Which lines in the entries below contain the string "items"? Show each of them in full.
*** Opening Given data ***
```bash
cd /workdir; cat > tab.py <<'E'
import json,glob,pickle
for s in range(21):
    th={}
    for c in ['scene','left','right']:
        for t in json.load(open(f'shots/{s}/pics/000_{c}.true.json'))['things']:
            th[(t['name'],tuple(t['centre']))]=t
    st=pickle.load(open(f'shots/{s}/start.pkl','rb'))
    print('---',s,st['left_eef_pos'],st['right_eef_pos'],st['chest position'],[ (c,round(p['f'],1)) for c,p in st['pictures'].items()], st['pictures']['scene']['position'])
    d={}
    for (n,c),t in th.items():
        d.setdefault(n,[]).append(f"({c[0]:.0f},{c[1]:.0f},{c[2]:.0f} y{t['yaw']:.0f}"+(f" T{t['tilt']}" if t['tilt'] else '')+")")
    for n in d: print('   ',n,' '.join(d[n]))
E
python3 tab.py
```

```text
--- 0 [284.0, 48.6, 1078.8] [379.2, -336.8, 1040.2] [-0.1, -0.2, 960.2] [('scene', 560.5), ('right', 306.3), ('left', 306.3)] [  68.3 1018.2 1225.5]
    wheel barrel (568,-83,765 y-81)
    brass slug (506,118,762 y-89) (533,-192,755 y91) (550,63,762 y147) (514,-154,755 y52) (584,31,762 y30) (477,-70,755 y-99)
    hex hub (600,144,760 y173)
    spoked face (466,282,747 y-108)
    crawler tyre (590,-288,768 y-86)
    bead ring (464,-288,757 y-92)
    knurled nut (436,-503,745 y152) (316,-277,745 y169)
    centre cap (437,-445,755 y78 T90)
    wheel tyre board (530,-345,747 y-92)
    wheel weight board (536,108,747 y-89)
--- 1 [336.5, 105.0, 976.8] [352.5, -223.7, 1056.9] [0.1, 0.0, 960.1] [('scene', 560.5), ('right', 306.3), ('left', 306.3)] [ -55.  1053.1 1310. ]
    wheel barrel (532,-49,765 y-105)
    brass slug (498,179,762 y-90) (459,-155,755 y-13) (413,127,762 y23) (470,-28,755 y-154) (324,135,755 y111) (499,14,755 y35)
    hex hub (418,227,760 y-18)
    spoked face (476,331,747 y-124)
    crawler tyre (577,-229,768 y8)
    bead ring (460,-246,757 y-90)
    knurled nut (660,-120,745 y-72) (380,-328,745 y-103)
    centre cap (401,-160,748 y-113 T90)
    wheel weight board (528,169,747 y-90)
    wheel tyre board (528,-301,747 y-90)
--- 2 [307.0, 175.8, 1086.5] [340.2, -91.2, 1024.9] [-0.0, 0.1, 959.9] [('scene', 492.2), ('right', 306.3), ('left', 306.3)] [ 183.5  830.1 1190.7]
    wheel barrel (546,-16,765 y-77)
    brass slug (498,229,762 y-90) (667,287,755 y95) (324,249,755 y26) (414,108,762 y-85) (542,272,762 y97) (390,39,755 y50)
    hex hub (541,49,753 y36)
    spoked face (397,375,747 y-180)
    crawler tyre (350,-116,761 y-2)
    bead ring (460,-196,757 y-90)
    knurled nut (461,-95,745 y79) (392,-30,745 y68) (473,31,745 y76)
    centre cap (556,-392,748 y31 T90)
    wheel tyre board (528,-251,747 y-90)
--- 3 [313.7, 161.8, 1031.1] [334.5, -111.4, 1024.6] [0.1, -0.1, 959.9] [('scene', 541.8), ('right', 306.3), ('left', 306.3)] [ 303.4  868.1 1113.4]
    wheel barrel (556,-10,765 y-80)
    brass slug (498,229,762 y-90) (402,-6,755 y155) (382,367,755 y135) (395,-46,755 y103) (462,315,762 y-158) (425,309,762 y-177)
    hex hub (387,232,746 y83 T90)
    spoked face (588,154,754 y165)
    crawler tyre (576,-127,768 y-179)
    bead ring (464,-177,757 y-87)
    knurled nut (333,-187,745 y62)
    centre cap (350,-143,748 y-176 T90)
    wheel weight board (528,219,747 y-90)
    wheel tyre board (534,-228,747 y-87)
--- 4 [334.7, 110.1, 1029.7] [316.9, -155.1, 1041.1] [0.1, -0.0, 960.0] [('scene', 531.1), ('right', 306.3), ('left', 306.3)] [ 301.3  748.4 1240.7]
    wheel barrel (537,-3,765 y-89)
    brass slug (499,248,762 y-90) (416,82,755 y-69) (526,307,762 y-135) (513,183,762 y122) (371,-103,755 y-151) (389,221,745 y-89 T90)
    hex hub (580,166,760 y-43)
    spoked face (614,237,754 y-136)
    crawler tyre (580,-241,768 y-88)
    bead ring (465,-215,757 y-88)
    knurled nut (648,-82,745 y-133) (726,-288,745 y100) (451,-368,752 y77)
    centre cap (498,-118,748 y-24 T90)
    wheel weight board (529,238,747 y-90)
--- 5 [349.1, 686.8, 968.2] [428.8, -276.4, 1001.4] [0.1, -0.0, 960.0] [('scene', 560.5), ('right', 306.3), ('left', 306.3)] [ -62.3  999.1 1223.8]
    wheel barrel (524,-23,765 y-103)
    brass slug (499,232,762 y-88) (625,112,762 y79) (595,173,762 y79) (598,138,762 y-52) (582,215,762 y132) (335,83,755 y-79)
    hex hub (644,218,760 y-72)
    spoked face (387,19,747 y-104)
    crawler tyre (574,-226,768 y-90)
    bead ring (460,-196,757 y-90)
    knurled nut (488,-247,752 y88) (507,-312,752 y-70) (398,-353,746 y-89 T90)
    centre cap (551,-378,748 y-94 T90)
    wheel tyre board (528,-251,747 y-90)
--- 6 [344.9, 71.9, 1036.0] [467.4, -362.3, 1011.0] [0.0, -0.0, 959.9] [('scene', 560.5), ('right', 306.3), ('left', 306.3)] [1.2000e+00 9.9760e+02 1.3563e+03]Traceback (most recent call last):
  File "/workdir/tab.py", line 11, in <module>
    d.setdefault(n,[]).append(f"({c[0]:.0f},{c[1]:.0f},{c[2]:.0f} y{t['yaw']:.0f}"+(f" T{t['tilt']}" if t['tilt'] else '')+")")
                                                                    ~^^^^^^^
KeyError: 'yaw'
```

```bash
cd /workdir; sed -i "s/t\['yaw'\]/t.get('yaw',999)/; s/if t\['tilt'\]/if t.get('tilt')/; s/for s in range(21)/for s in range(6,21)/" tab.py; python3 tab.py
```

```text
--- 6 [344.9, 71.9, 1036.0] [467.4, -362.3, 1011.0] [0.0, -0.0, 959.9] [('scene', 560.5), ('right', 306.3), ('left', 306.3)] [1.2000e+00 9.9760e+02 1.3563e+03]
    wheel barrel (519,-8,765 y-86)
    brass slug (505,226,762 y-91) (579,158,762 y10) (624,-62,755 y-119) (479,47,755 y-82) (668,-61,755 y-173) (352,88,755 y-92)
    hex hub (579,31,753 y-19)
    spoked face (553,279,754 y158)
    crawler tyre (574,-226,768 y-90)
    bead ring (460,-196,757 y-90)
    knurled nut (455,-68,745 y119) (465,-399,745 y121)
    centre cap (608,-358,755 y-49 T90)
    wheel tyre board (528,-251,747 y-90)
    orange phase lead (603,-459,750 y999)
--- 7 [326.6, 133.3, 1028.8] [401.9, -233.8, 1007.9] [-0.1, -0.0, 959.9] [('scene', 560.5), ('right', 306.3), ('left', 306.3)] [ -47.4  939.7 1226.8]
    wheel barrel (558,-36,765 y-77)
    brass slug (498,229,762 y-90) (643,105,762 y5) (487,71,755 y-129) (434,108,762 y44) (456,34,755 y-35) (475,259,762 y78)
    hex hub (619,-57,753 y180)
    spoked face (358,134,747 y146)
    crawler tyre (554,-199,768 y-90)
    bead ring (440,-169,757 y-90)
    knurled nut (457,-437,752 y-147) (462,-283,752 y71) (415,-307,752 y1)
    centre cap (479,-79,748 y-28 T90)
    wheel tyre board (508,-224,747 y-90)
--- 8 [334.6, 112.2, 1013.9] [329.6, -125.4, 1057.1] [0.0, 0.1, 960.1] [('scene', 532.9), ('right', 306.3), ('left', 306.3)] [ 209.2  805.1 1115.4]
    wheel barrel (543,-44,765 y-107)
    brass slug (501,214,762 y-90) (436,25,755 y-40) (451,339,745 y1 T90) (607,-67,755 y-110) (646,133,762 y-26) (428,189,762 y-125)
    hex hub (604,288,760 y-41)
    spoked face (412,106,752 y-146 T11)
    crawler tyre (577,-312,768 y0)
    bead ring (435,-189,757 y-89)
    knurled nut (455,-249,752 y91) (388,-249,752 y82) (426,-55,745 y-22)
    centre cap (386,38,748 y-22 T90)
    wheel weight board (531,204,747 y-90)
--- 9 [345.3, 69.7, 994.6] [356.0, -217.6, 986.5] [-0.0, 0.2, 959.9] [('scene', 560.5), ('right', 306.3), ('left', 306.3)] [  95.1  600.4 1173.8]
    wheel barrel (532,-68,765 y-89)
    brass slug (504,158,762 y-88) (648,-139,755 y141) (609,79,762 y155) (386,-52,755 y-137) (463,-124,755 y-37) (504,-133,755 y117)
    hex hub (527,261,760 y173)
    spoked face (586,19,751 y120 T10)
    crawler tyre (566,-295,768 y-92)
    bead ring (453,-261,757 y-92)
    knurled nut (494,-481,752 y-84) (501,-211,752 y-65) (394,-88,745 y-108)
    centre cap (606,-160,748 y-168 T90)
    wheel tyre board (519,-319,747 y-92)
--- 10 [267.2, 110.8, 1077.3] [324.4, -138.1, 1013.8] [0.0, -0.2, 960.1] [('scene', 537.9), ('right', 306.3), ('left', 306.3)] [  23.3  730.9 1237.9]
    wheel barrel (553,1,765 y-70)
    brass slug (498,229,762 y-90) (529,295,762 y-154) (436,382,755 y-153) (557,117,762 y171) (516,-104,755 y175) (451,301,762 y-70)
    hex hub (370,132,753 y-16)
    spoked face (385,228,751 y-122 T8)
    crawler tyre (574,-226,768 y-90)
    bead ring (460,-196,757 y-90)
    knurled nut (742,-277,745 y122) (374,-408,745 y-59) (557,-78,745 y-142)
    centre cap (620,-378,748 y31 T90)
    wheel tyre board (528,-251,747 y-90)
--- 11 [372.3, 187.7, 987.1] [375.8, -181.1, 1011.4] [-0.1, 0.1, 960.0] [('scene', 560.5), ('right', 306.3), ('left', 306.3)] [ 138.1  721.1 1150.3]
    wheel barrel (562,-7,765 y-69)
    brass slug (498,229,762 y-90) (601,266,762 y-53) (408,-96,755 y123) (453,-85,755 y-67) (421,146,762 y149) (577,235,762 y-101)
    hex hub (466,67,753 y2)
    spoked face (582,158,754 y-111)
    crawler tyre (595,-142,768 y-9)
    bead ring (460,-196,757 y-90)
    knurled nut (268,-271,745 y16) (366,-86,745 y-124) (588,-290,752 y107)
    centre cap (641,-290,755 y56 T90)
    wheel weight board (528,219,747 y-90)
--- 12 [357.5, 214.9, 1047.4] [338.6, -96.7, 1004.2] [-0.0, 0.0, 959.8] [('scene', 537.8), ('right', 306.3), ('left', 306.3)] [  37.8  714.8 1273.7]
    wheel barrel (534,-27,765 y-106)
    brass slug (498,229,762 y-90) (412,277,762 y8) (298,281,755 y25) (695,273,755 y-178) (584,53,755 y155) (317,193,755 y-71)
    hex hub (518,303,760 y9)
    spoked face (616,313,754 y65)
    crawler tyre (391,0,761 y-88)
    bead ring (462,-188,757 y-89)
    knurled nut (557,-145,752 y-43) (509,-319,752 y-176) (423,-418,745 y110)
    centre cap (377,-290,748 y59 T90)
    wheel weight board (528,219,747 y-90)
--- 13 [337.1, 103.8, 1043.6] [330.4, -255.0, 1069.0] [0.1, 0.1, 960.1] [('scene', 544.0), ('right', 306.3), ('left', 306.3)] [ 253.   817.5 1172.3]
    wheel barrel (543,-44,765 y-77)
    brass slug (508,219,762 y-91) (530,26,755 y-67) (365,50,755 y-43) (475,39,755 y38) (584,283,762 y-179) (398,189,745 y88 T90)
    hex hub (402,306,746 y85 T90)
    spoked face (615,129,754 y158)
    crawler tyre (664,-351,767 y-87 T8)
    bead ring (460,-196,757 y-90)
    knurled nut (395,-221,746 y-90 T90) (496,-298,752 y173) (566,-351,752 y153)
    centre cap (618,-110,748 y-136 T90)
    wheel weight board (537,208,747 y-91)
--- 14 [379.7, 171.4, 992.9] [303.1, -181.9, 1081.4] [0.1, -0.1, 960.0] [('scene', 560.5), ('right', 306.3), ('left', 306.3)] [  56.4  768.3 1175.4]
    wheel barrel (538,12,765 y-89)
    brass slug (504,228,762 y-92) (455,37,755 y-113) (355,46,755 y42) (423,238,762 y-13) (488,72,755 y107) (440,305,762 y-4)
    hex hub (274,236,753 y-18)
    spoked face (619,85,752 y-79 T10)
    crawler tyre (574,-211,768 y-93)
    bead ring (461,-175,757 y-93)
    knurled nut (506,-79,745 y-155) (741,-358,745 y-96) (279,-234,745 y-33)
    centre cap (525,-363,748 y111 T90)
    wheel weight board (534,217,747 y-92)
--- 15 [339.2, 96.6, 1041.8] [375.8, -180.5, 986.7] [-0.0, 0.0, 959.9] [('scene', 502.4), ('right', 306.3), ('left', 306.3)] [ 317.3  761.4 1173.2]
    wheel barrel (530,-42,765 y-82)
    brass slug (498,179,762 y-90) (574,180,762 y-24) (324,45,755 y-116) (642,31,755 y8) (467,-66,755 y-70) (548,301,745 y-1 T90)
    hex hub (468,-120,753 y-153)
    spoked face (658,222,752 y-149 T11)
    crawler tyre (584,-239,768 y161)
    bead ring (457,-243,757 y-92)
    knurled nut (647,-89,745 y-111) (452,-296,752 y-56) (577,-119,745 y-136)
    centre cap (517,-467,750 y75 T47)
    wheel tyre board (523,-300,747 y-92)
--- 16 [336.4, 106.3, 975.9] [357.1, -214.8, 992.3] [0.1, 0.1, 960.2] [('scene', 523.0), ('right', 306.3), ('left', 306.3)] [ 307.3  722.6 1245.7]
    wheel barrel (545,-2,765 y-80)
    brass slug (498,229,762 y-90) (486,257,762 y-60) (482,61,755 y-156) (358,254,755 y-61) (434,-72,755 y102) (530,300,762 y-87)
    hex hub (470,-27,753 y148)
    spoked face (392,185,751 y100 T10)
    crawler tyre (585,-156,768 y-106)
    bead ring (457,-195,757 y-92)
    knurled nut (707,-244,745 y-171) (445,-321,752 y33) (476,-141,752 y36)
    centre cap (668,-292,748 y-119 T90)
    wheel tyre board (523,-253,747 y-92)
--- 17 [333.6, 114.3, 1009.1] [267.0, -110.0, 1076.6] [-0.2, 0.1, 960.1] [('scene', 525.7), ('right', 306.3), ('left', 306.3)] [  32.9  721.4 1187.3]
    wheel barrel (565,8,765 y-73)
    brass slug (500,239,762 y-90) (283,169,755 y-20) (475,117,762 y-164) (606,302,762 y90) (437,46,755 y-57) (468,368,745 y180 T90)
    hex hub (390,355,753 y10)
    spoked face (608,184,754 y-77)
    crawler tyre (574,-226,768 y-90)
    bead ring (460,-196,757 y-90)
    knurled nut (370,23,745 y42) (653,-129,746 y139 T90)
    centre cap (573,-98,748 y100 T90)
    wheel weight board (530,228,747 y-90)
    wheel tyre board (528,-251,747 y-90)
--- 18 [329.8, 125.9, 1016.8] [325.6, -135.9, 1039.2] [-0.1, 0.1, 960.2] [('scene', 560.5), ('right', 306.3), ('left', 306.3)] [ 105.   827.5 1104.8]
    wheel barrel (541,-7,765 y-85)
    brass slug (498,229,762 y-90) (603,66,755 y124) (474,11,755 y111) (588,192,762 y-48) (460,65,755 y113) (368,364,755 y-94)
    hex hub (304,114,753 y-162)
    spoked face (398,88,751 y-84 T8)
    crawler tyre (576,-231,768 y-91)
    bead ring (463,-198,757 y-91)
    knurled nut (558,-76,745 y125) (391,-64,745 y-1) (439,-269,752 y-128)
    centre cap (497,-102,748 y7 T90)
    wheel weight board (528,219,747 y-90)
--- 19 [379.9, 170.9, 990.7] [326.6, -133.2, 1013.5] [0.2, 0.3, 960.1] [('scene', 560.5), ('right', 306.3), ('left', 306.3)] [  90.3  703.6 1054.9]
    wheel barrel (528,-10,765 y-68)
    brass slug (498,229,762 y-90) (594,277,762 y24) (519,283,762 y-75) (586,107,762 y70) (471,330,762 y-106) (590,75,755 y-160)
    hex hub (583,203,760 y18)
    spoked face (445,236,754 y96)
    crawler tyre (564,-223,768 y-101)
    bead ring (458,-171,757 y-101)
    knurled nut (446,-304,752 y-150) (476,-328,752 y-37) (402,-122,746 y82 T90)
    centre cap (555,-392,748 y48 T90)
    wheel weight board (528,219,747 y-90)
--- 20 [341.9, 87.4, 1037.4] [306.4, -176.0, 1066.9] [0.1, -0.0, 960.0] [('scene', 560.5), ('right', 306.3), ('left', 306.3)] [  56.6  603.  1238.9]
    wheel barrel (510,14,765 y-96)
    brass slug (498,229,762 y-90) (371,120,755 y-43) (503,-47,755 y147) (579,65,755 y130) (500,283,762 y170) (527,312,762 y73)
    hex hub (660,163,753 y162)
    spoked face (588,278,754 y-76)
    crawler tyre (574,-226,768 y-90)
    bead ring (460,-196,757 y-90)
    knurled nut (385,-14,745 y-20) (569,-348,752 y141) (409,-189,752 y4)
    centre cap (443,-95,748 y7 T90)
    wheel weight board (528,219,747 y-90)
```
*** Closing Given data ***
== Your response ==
    print('---',s,st['left_eef_pos'],st['right_eef_pos'],st['chest position'],[ (c,round(p['f'],1)) for c,p in st['pictures'].items()], st['pictures']['scene']['position'])
    for (n,c),t in th.items():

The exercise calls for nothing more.